Revista Electrónica de Literatura Mexicana
Número cero. Julio-septiembre de 1998
Sección: Cuenteando

La maleta

Por María Leticia López Serratos

Fíjate... hace unos días lo decidí. Había venido pensándolo hacía ya mucho tiempo, creo que unos dos años, que en mi sentir fueron unos dos siglos o más; en fin... lo decidí hace unos días.
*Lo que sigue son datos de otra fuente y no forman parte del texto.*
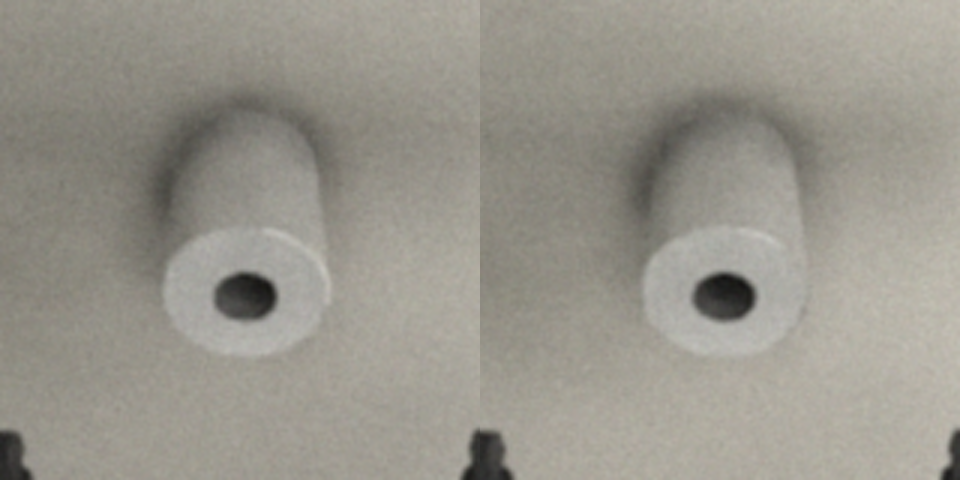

Tenía que comprar una maleta, pero ¿dónde conseguir la que yo necesitaba, con las dimensiones adecuadas para guardar (¿enterrar?) todo lo que había resuelto hacer desaparecer no sólo de mi armario, sino también de mí? Con ese propósito anduve caminando por las interminables calles del centro de la ciudad. Me perdí una, otra y otra vez. No me angustié, había estado más extraviada en días anteriores y logré encontrarme; no sería demasiado problema dar por allí con una estación del metro, una ruta de colectivos, lo que fuera. Compré mi maleta, muy grande, afelpada, impermeable.

La gente suele vivir la cotidianidad con desembarazo, absolutamente serena, sin llevar a cuestas el peso de los recuerdos. Al menos eso distingo en sus rostros. Estoy convencida de que debe existir un lugar, algo así como un gran precipicio donde arrojar todo lo que duele, y lacera incluso la faz, si no ¿cómo explicas el aspecto uniforme de la colectividad de caras que parecen decir "de acuerdo, todo está bien"?

No sé cuánto tiempo caminé ni cuánta distancia recorrí para encontrar ese lugar (también yo quería poner cara de "de acuerdo, todo está bien"), ni a cuántas personas pregunté cómo llegar hasta allí; sólo unos rostros transparentes, sin rasgos, sin identidad y señalando con el índice la dirección que debía seguir. Ni te imaginas a quién me encontré extraviado como yo y con una maleta muy grande, afelpada e impermeable, preguntando por el sitio que yo también buscaba...Claro.

Me quedé paralizada, y no me preguntes si fue por la sorpresa, por la tremenda impresión, por la falta de fuerzas o por la esperanza de que me viera y me saludara, porque no lo sé. Sí... sí... tienes razón; se supone que también la esperanza debía haber quedado guardada. Haz, por favor, caso omiso de este insignificante defecto de mi maleta, pues no contaba con un sistema de seguridad para atrapar lo que pudiera escaparse por evaporación. Pero ¿qué crees que pasó?... sí, se acercó indiferente a mí y me preguntó si sabía dónde se encontraba el precipicio donde se arrojan las maletas. Y fue mayor mi sorpresa cuando me vi reflejada en su fría mirada: sombría, con rostro transparente, sin rasgos y sin identidad. Y, créelo, ni siquiera pude llorar. Ya no me acuerdo qué dirección, por automatismo, señaló mi índice. Me dio las gracias y se marchó.

No me reconoció; y ¿sabes qué pienso? que en su maleta debía haber un rincón especialmente grande, seguro y hermético donde encerrar la memoria, porque, aunque te parezca increíble... no me reconoció.

No sé si él encontró el lugar, ojalá haya tenido más suerte que yo. No importa, mírame, tengo cara de "de acuerdo, todo está bien", ¿no es cierto? Pero ven, acércate, ¿puedo confiarte algo?... no le he contado a nadie que la maleta... ¡sí, hombre!, la famosa maleta... aún está en mi casa.